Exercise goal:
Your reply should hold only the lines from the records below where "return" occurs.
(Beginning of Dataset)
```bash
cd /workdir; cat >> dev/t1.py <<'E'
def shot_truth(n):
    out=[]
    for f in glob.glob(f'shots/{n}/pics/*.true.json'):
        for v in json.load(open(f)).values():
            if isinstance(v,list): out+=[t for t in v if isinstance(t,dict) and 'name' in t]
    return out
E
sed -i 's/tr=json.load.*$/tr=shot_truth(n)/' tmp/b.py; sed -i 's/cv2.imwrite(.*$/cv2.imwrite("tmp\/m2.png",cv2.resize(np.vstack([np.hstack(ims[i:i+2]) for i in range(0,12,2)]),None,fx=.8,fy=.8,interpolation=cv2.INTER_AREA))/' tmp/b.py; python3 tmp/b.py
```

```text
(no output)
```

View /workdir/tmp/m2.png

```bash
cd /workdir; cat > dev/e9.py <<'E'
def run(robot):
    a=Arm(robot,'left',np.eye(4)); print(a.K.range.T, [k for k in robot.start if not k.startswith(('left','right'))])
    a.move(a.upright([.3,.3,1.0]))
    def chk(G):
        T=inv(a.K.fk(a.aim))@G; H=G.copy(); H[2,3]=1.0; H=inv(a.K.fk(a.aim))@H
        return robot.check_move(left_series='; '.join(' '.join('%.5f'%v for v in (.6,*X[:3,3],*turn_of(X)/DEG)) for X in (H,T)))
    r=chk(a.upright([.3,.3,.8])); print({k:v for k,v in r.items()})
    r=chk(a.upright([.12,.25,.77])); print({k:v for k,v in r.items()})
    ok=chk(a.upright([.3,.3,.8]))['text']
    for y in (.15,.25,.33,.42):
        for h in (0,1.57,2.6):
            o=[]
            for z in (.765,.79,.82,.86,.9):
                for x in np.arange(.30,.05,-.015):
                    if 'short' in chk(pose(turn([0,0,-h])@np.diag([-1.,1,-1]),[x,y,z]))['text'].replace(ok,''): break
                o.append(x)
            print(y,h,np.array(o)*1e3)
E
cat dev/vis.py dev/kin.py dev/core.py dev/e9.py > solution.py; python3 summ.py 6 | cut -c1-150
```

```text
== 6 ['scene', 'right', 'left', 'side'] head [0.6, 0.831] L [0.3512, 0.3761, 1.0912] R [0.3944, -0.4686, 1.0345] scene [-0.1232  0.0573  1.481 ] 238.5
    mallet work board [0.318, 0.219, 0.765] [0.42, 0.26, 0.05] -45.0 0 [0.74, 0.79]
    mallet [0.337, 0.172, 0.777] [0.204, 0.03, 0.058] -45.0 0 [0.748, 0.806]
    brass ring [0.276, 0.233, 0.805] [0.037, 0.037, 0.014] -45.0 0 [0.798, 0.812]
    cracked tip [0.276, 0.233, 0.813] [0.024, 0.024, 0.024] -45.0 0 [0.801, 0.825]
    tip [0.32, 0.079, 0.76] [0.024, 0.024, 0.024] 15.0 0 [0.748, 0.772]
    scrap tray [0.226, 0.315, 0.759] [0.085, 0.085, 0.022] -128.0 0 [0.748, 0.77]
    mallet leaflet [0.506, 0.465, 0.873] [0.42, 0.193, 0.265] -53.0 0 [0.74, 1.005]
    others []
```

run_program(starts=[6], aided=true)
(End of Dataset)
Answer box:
    return out
        return robot.check_move(left_series='; '.join(' '.join('%.5f'%v for v in (.6,*X[:3,3],*turn_of(X)/DEG)) for X in (H,T)))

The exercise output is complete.